彼らは何をするでもなくひたすらにじっと見詰めていたのであるが、小幡信貞と春日虎綱と山県昌景らに率いられた武田勢が躑躅ヶ崎館に向けて撤退しているのを認めると互いに頷き合う。 すると、彼らの中でもひときわ大きい体格をしたものが小さく口を開いた。
「どうやら、武田は敗れた様だな」
『はっ』
「では、俺は報告に向かうとする。 そなたらは、残り行く末を確かめよ」
『御意』
ほぼ間違いなく彼らを率いているだろう体格のいい男がそう言い動き始めると、他の者達も動き始める。 彼らは、そのまま二つに分かれ、大柄の男について行く者達は南東へと向かい、残りの者はこの地に残る事になる。 そして南東に向かった者達が向かった先、それは小田原城であった。
彼らの正体だが、北條氏政の命により派遣された風魔衆である。 その役目は、武田家が敗れた際に武田信勝の継室となっている北條氏政の妹を助け出す為だった。 戦に敗れた際、女が敵兵にどの様な扱いを受けるかなど周知の事実である。 その様な目に妹を合わせない為に、北條氏政は風魔衆に救出を命じたのだ。
織田家ではそのような乱暴狼藉は許されてはいないとは聞いていたが、所詮敵の話である。 何処まで本当だか、知れたものではない。 それ故の、派遣であったのだ。
しかし武田家が先手を打つ形で女子供を移動させていた為にその心配も今のところは杞憂に終わっている。 そこで取り敢えずは、戦の報告も兼ねて戻る事にしたのである。 だからと言って、北條氏政の妹の行方も確かめない訳にも行かない。 だからこそ彼らは、二手に分かれたのであった。

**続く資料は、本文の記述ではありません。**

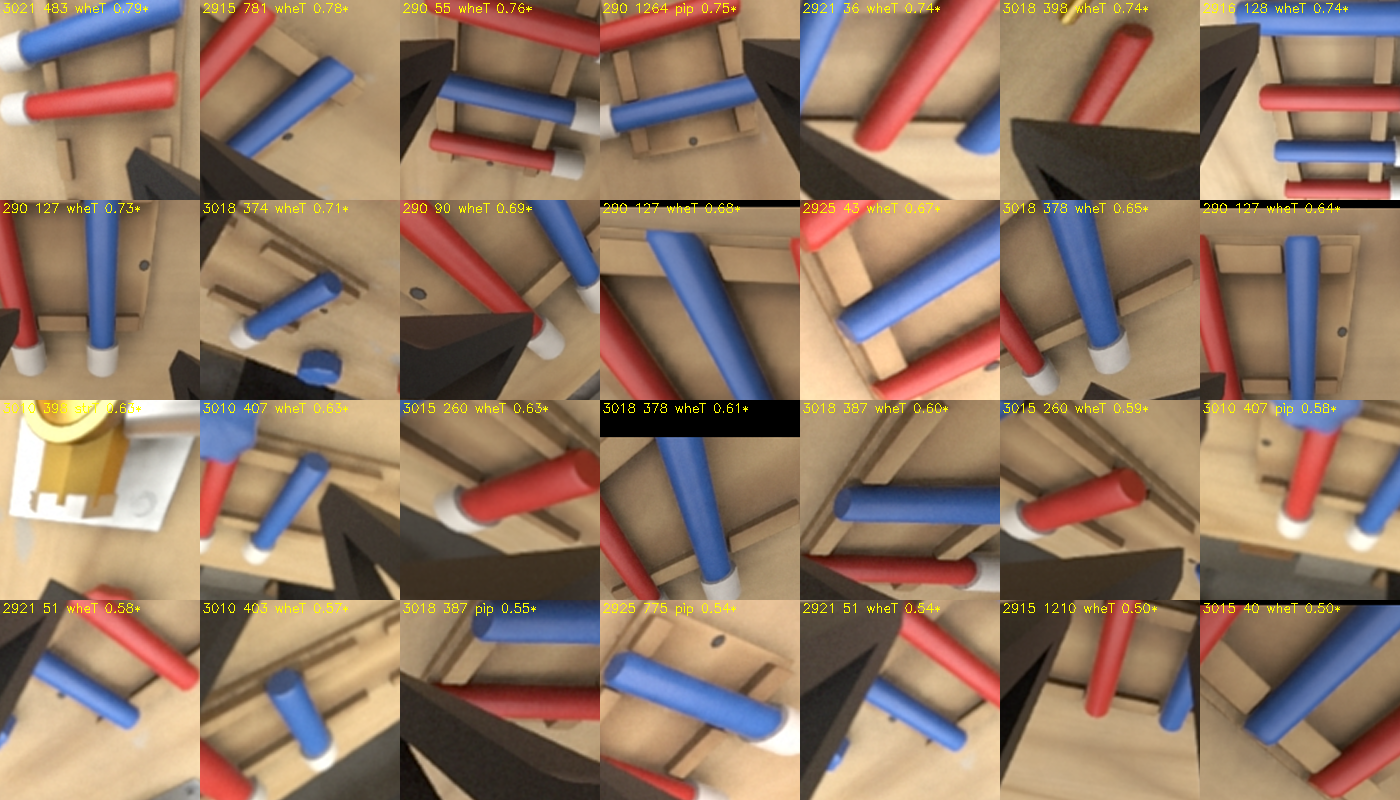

そして武田勢だが、柴田勝直によって攻められ被害の出ている躑躅ヶ崎館へと入っていた。
その後、小幡信貞と春日虎綱と山県昌景の三人は、武田信勝に面会を申し出る。 直ぐに許可が下り面会する事が叶ったのだが、その場には共に曽根昌世が居た。 何故に彼が居るのかと訝しんだ三人であったが、その曽根昌世より上野国への撤収する旨を聞くと納得する。 そして同時に彼ら三人へ向けて、撤退の為の手筈が説明された。
そして撤退の手順だが、この躑躅ヶ崎館に入る事が先ず第一の目的である。 しかしてそれは既に成功裡を収めているので、策は次の段階へと移行する事になる。 それはこの躑躅ヶ崎館を捨て、全軍で詰めの城である要害山城へと入る事だった。 だがこれは籠城の為ではなく、敵の目を欺くのが目的となる。 真の目的は要害山城に入った後にあり、その日の夜に闇に紛れて城を抜け出す事だった。
だがいきなり消えては、追撃を掛けられてしまう。 そこで追撃を躱す為の囮が、影武者を買って出た武田信友と言う訳であった。
要は彼が囮として要害山城に残り、さも籠城している雰囲気を醸し出して織田勢を引き付けられるだけ引き付ける役目を担うのである。 その隙に要害山城より抜け出した軍勢は、そのまま上野国へひた走ると言うのが策の骨子であった。
武田一門の武田信友を囮とするなどとの反対も出たが、では対案がと言われては詰まってしまう。 つまり、対案がない以上はどうしようもない。 何より武田信勝も、そして武田信友も了承している以上は、従うより他はなかった。
その頃、織田勢はと言うと兵の再編作業に入っている。 それが終われば、躑躅ヶ崎館を攻めるべく布陣する手筈となっていた。 その合間を縫って、織田信忠は犬山鉄斎と面会を果たしていた。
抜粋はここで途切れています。